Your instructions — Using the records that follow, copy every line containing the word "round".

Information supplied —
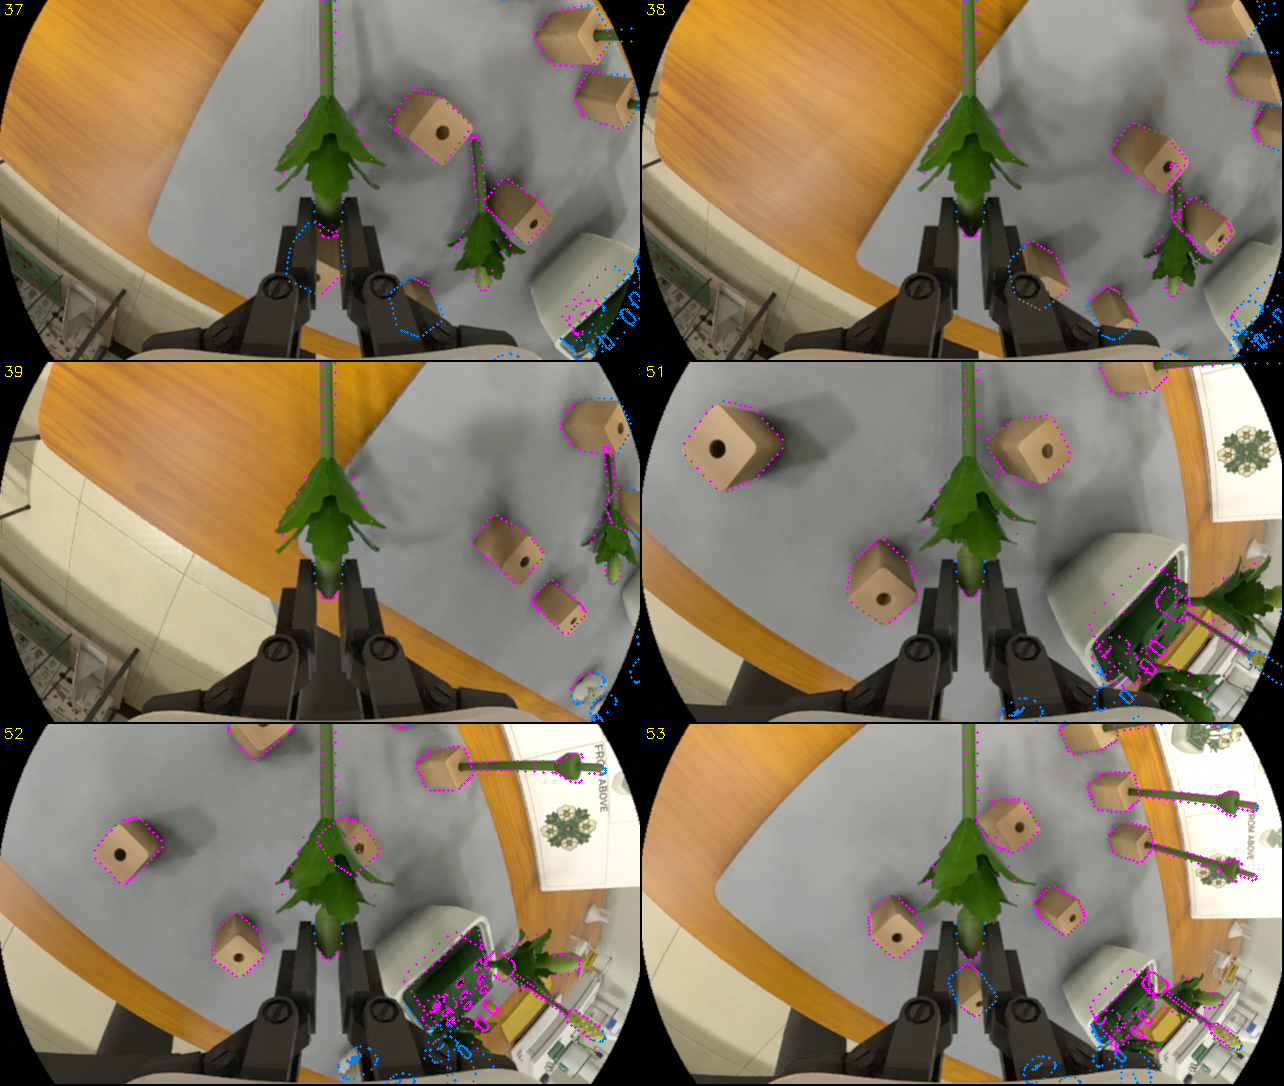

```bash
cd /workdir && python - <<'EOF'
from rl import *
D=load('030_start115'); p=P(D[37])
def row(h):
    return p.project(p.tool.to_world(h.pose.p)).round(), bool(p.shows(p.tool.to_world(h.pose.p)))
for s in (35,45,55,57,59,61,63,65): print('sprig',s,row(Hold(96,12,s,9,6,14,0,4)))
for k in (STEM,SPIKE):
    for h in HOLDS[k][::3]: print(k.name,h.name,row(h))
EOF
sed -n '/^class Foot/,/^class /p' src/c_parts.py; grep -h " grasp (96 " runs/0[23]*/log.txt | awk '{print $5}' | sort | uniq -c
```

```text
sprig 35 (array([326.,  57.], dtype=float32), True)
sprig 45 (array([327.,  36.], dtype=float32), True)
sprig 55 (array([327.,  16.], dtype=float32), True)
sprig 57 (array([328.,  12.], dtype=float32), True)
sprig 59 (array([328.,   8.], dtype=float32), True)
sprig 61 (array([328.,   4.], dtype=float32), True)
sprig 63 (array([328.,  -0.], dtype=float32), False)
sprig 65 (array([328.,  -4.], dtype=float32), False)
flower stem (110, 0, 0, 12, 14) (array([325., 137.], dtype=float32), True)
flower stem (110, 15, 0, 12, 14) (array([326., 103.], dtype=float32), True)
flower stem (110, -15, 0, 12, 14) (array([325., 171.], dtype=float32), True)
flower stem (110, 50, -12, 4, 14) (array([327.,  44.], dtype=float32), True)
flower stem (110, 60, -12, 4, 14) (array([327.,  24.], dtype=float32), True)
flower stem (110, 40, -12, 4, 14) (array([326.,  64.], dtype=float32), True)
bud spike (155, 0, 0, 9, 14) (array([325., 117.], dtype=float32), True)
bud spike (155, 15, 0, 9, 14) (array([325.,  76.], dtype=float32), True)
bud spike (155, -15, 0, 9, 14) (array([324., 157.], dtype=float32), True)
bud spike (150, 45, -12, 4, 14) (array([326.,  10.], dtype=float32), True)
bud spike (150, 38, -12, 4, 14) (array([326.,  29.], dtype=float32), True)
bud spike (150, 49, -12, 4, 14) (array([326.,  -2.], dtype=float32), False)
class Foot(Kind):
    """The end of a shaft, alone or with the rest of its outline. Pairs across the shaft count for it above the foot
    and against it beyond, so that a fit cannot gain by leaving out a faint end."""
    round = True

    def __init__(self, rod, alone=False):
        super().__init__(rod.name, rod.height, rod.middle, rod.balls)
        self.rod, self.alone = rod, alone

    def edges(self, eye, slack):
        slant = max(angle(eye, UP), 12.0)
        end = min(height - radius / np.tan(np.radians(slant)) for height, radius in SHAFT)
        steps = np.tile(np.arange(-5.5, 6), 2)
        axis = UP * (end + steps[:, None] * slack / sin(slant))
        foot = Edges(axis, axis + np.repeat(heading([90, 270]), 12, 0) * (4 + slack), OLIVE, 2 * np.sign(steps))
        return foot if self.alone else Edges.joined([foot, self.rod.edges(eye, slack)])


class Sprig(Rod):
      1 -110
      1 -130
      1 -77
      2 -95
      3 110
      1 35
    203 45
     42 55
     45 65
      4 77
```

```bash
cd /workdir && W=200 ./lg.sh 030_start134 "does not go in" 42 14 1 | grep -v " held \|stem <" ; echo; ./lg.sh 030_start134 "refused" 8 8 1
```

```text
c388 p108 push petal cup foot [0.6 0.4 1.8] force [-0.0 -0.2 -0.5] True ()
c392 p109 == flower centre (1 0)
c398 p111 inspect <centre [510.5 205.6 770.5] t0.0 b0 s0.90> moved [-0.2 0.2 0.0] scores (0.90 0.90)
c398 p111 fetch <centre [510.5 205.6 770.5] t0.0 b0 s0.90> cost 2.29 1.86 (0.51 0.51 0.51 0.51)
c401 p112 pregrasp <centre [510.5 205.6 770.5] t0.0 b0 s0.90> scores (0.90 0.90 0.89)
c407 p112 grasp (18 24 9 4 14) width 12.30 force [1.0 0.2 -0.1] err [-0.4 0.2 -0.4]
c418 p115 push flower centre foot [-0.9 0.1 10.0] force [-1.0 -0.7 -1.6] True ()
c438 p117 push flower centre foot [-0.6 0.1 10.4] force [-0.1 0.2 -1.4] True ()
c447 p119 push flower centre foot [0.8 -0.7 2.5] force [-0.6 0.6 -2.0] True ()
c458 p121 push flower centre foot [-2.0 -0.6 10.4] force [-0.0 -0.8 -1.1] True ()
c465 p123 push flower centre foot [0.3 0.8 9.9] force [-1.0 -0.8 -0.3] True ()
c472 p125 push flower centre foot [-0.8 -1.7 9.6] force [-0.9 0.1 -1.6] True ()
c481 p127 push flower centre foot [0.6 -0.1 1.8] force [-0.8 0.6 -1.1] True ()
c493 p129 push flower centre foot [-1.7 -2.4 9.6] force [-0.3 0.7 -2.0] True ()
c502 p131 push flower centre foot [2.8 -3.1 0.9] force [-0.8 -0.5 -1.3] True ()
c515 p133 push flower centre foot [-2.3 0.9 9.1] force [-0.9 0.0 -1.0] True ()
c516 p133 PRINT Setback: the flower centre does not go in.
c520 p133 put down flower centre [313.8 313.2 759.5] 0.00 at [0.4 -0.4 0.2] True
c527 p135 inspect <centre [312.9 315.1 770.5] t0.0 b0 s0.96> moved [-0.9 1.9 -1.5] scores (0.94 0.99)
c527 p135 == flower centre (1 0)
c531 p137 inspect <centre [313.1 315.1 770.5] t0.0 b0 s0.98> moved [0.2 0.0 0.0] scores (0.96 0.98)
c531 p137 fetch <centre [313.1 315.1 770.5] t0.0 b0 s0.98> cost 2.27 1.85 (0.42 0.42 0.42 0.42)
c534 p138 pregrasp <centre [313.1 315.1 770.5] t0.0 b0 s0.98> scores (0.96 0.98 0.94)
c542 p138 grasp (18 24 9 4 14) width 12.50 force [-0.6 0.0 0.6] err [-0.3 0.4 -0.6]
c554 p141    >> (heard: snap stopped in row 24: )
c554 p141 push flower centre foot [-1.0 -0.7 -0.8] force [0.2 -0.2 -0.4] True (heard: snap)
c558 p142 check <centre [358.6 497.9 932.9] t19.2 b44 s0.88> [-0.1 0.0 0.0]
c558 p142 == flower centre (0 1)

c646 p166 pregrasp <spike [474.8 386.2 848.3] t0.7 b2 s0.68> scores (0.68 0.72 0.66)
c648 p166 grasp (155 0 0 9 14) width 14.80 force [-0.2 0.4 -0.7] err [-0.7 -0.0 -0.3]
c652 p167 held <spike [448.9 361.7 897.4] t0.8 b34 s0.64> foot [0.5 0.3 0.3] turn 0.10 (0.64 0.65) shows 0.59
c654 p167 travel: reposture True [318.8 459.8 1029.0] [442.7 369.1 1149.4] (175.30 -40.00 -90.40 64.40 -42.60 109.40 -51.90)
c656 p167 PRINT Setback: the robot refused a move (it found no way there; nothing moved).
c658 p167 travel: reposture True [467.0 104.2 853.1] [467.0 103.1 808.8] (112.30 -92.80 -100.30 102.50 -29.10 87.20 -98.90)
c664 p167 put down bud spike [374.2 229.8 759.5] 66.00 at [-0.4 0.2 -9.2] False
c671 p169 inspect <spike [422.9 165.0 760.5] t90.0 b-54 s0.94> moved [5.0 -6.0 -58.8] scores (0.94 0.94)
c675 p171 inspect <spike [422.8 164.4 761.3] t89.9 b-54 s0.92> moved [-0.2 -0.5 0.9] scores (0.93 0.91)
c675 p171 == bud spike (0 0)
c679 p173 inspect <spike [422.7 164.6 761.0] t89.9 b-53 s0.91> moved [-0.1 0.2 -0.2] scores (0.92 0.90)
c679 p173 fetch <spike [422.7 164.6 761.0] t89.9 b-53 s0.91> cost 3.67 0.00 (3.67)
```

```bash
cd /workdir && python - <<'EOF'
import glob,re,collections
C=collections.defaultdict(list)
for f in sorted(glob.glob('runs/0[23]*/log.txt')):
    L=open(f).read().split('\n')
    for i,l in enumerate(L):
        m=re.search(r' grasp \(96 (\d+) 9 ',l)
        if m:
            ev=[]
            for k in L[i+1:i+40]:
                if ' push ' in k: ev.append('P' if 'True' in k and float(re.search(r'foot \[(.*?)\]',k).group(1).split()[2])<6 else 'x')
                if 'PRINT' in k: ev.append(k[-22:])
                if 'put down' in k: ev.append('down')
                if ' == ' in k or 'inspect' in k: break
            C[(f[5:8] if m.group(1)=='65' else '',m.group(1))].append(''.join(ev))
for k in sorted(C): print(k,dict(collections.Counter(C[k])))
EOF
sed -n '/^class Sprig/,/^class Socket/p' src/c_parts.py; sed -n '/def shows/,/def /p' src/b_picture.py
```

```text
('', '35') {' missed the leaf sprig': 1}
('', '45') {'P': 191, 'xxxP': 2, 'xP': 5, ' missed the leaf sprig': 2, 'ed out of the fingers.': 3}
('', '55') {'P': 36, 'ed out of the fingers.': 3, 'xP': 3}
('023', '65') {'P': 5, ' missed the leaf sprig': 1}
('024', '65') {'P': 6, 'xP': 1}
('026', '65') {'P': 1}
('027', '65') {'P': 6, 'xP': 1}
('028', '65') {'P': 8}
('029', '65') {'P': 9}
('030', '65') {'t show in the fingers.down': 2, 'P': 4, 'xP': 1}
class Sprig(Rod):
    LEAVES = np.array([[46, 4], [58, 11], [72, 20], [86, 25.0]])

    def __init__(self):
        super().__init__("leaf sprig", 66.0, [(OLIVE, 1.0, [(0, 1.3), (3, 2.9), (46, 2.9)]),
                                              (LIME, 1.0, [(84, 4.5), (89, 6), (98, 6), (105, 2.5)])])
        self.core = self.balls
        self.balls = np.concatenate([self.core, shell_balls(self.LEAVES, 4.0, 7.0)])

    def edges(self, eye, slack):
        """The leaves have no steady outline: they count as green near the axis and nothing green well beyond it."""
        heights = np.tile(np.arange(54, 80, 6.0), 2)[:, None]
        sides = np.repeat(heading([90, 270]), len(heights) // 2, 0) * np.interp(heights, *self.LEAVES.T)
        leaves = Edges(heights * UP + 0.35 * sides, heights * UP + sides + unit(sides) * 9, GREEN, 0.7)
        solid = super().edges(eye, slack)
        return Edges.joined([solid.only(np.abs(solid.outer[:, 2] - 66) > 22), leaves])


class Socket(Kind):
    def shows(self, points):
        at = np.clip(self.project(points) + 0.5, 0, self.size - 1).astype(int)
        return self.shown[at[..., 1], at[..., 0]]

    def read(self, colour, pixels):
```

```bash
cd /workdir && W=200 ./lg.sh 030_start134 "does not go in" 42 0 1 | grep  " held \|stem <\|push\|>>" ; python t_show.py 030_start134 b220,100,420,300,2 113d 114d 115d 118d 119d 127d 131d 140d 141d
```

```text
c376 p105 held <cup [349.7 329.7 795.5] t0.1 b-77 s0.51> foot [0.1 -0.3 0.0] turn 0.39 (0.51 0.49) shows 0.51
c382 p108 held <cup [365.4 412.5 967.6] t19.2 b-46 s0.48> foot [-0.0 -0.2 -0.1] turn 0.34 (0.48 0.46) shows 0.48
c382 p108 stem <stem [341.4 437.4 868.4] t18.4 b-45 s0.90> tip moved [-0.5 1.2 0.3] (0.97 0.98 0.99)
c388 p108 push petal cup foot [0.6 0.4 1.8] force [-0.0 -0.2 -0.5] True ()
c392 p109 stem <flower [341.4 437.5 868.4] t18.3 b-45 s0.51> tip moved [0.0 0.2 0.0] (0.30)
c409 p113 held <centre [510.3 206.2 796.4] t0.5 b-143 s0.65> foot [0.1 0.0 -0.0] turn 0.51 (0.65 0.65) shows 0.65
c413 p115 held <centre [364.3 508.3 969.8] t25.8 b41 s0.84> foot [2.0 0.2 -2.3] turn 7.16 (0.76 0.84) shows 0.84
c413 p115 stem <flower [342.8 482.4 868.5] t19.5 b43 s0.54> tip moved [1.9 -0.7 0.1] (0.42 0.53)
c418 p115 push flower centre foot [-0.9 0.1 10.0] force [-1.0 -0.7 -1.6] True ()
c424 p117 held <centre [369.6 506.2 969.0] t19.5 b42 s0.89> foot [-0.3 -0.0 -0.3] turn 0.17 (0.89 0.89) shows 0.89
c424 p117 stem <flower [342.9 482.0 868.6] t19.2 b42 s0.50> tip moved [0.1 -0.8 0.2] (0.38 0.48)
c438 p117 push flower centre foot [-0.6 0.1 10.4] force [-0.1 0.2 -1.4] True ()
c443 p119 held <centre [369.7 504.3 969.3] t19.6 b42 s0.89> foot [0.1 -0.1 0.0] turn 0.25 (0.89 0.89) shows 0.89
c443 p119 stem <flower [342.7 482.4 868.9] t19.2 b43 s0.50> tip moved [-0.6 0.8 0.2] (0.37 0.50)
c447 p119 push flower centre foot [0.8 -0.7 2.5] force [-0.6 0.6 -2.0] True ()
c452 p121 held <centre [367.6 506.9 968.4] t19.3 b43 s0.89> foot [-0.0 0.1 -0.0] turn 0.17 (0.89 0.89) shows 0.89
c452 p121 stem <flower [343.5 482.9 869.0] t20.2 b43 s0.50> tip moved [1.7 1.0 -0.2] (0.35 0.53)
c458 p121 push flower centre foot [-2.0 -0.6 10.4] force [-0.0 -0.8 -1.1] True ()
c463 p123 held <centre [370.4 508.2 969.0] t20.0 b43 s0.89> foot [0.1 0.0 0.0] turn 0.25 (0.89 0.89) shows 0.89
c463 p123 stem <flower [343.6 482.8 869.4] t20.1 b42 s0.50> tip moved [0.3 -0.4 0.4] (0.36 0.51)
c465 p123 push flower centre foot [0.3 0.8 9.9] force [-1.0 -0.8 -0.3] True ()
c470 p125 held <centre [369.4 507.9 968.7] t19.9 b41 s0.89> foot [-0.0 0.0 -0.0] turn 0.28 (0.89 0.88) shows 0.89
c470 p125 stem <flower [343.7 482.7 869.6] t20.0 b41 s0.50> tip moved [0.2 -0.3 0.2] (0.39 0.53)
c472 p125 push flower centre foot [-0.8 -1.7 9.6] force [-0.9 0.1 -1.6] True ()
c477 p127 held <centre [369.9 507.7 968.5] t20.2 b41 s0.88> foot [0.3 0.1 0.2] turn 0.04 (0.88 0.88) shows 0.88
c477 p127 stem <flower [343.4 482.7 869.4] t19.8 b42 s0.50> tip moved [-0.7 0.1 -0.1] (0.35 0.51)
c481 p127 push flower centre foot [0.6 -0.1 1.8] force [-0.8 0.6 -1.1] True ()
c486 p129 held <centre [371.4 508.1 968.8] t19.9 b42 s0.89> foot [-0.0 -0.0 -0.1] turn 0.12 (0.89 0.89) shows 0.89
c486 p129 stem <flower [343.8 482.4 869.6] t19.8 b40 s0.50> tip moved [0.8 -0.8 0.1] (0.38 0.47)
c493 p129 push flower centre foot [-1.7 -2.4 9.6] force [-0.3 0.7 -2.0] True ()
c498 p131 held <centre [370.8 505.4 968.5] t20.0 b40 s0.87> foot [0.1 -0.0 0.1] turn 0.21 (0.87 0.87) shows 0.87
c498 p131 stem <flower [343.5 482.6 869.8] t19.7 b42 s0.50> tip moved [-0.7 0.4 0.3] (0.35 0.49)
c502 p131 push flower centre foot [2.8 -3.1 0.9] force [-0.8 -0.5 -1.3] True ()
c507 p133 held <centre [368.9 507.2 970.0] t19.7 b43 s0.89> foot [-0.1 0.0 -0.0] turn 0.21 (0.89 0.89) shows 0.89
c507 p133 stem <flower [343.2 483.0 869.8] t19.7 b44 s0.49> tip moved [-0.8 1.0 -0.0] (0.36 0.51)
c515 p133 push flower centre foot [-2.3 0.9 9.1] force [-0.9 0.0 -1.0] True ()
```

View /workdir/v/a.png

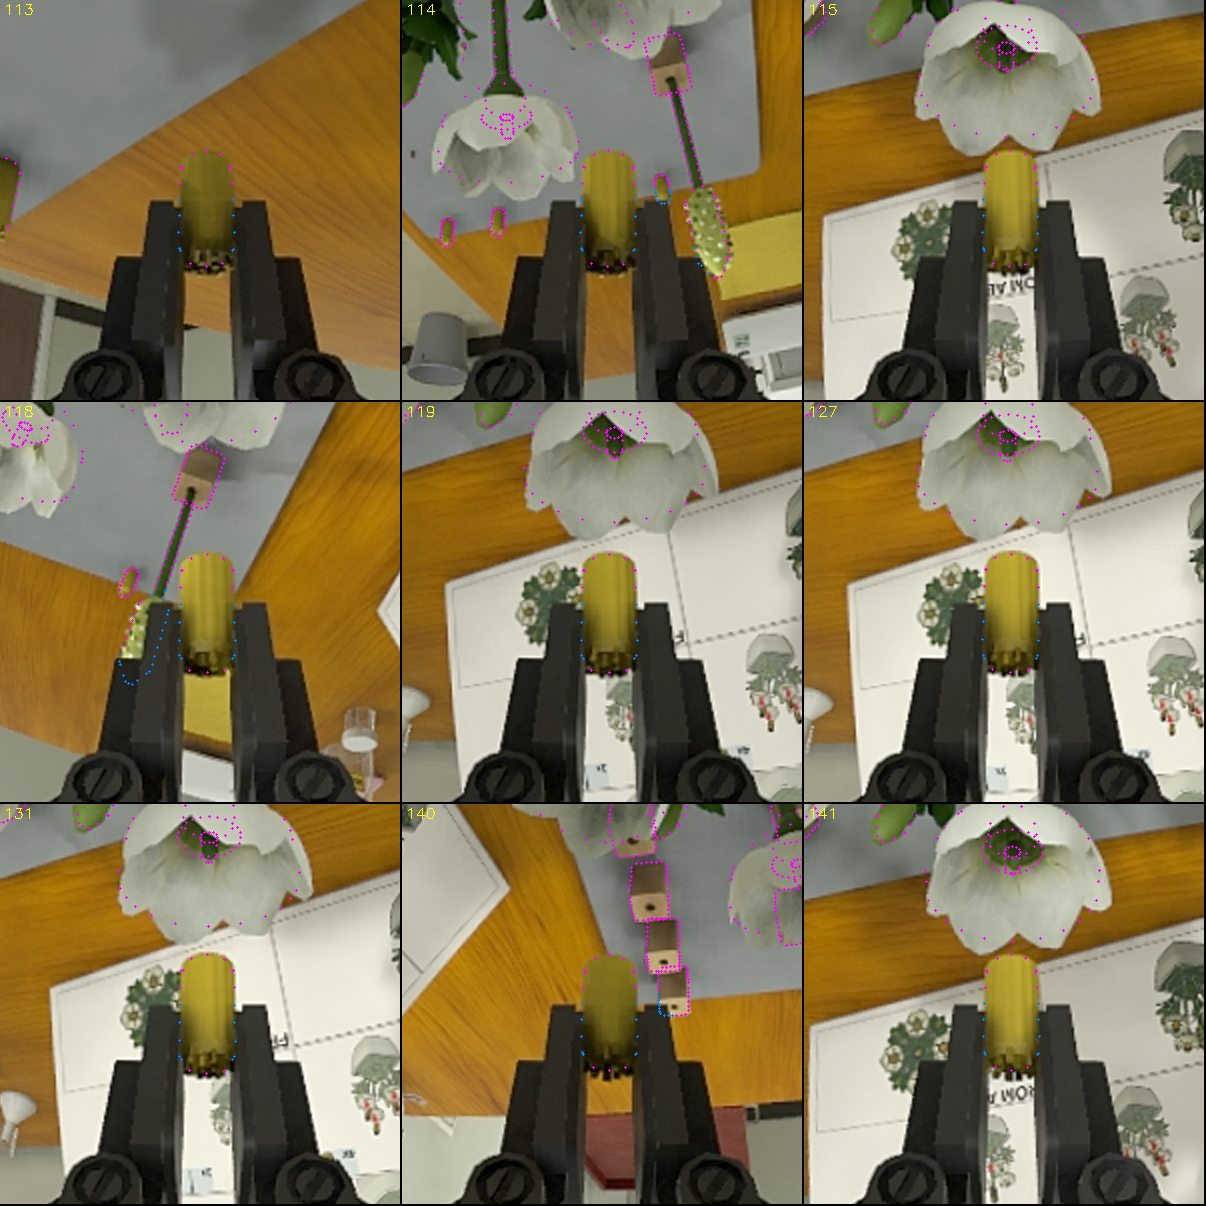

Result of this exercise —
    return p.project(p.tool.to_world(h.pose.p)).round(), bool(p.shows(p.tool.to_world(h.pose.p)))
    round = True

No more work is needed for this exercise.